How fortunate for me since this cookbook has been the source of so many excellent meals over the years. What separates this book from so many others of the same genre is the simplicity. That is, this is not 763 pages of long, involved recipes. Almost all are very simple and short recipes with just a few ingredients and steps. At 2-3 recipes per page, this book is a comprehensive collection of 1500 recipes – every French dish you could ever imagine. It was written in 1964 by the Countess of Toulouse-Lautrec who gained fame in France as food writer after WWII. This quote from the into says it all:
… There could no longer be any question of the haute cuisine which had been practised in my parents’ home: that it required too much expense, too many difficulties, and too much time spent over a hot stove.
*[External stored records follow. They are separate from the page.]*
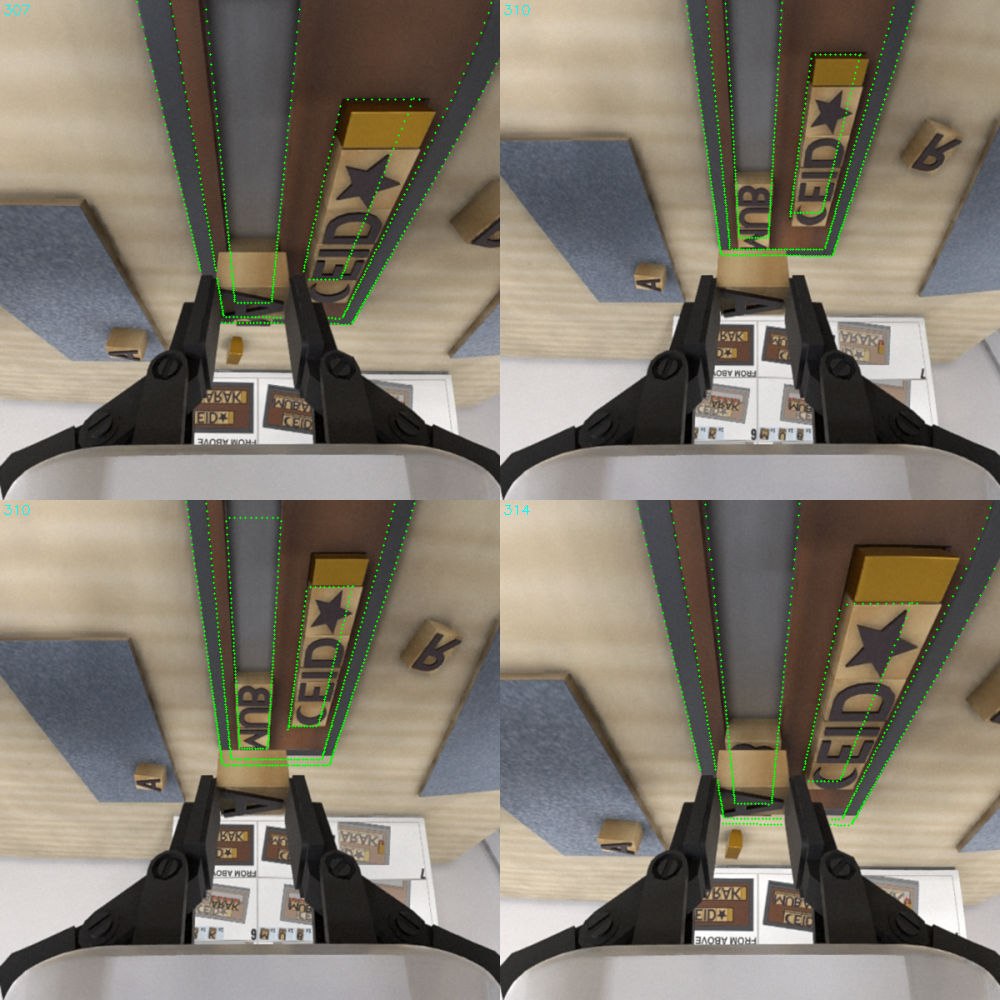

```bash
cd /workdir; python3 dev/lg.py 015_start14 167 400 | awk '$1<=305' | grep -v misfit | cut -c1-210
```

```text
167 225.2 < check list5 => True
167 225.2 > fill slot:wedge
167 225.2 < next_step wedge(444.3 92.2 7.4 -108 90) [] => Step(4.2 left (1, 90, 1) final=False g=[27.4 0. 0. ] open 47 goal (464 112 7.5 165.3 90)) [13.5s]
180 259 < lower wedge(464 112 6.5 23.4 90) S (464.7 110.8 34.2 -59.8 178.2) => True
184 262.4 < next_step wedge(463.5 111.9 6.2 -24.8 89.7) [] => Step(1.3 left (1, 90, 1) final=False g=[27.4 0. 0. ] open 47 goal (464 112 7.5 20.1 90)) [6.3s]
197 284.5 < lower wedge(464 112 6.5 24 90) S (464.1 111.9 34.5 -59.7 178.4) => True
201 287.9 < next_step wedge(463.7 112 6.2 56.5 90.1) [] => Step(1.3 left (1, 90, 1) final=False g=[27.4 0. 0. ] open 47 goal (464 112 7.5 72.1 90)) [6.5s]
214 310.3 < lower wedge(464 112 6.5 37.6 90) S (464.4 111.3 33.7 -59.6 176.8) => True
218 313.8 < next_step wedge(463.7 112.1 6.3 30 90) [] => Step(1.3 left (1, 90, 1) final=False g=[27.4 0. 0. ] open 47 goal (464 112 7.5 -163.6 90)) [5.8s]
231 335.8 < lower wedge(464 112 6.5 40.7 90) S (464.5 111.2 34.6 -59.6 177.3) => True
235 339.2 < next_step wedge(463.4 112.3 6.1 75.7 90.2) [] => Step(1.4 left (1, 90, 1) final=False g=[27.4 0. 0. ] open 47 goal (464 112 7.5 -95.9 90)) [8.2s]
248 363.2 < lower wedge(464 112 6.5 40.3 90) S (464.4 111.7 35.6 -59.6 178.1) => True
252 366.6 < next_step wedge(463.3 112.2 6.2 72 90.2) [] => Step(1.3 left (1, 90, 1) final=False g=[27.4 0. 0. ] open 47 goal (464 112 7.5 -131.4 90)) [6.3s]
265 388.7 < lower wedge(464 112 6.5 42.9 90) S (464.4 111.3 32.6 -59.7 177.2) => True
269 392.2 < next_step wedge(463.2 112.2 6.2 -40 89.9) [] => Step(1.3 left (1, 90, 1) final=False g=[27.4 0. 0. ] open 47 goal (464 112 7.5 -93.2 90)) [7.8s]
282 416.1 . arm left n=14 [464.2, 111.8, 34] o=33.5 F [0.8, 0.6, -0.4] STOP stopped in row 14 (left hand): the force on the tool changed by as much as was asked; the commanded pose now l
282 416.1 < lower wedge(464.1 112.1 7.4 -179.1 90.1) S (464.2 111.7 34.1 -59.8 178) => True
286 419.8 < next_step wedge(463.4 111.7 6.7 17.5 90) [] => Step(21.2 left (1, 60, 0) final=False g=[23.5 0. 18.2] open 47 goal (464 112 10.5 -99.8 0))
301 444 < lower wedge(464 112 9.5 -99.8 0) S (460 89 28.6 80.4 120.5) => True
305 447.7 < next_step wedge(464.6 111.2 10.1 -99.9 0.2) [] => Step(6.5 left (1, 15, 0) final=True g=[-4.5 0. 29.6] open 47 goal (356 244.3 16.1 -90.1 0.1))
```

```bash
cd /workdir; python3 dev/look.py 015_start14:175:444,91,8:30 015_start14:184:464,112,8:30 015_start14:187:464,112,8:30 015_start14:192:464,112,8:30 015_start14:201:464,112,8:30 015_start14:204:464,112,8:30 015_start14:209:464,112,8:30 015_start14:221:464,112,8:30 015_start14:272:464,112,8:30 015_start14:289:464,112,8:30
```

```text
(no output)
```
Now what was necessary was to adapt that wonderful cooking to our times when all women work either in their homes or outside, and when domestic service is rare and expensive”
OK, so the part about “women” is not relevant for our times. But what is relevant is the way Mapie has reduced classic French haute cuisine into simple preparations that really work for everyday cooking. The dishes I make from this book are, by far, the ones that guests most ask me for the recipes. A quick Google search will find used copies are readily available. Try it. You’ll thank me.